Bruce Elfant, who oversees voter registration in Travis county, home of Austin, will administer the session and certify those who attend. If a volunteer wants to register voters in another county, they have to take their certificate to their local election official, who can then officially deputize them. 

“I don’t know if we’ve ever done anything this big,” he said. “We’ve certainly never done anything remote like this.” 

He added that he made an offer to the state Republican party to conduct an identical training session during the party’s convention in July, but has yet to hear back. James Dickey, the chairman of the Texas Republican party, said in a statement that the party was planning for a training for its convention in Houston in July and had already registered more than 89,000 new voters using a “phone-and-mail based process that doesn’t require deputy voter registrars.”

Elfant said voter registration had “flatlined” in his county. Under normal circumstances, the county would add a few thousand voters to its rolls each month. But in the last few months, his office had added just 500 total, he said. In Tarrant and Harris counties, two of the biggest in the state, officials said they have also seen similar dips in voter registration.

Heider Garcia, the election administrator in Tarrant county, hypothesized the drop in voter registrations was because state motor vehicle licensing offices, usually a hub of voter registrations, have been closed. Advocacy groups have also been unable to conduct voter registration drives in person.

The Democratic plan comes amid an increasingly bitter war over voting in the state, long a Republican stronghold which Democrats believe they can turn in their favor because of changing demographics.
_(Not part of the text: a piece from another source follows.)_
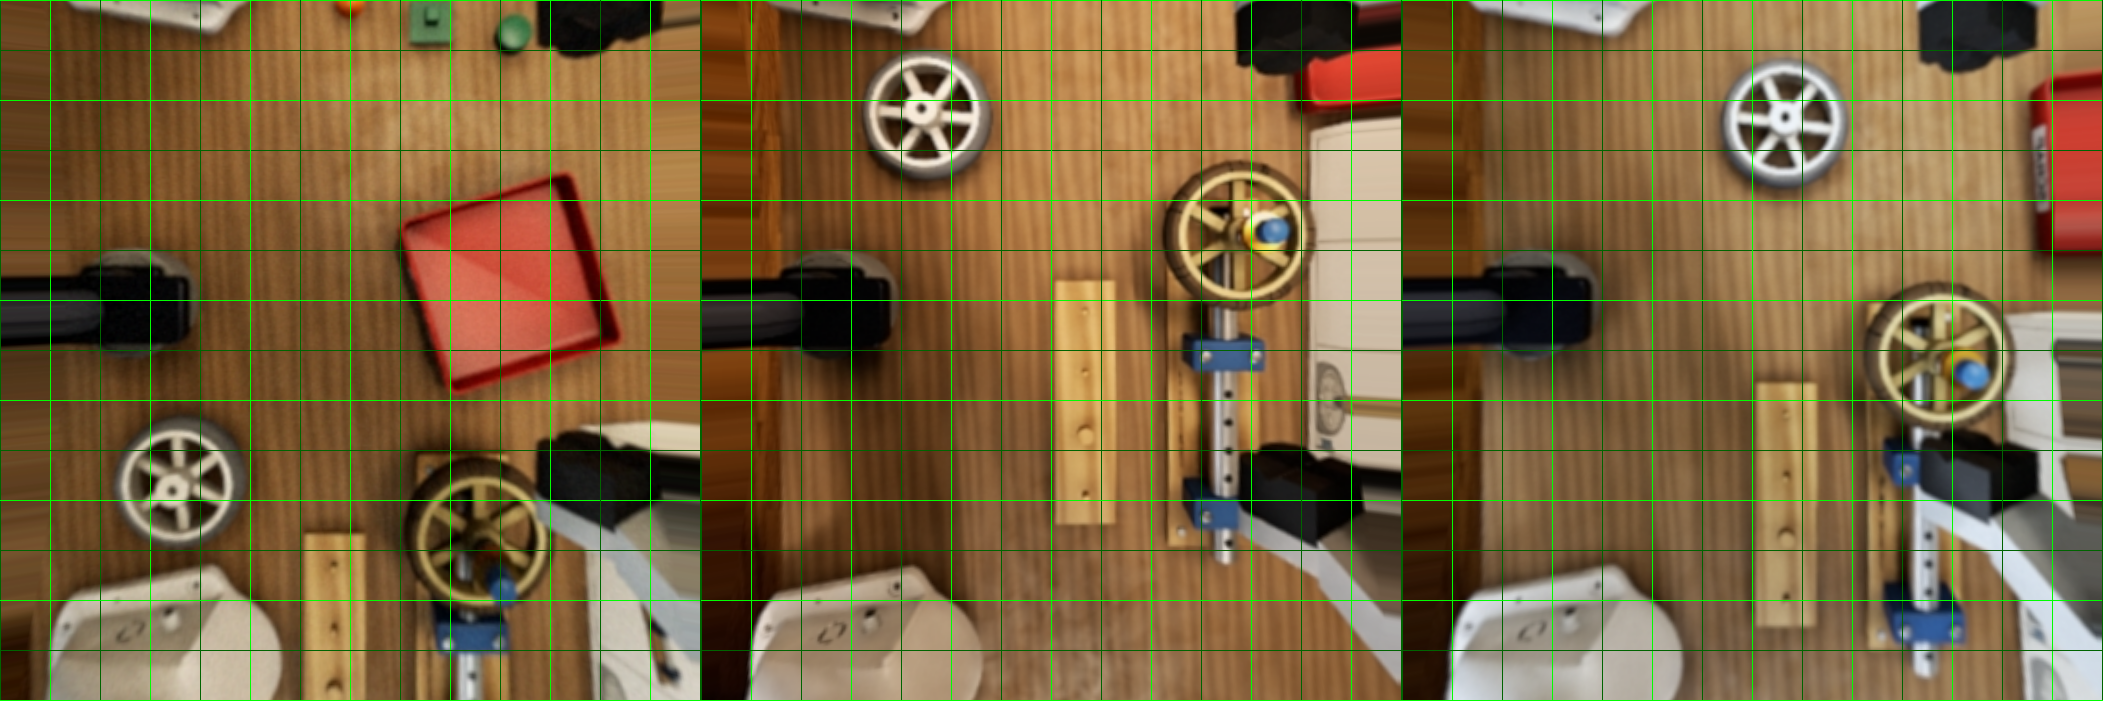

Democrats have brought a number of lawsuits challenging Texas’s restrictions on mail-in voting. Nationally, Republicans are spending at least $20m on voting litigation and want to recruit up to 50,000 volunteers to watch the polls in November. 

Texas does not allow people to register to vote online, a policy advocates say is making it nearly impossible to register to vote in the state during Covid-19. Texas Democrats are suing over that restriction and launched a website in April aiming to serve as workaround.

Warford said that the mass deputization would put the party in a position to aggressively register people once it was safe to do so. 

“We now have a whole new group of people that are ready to hit the ground running registering voters,” he said. “That’s super smart strategically for us.”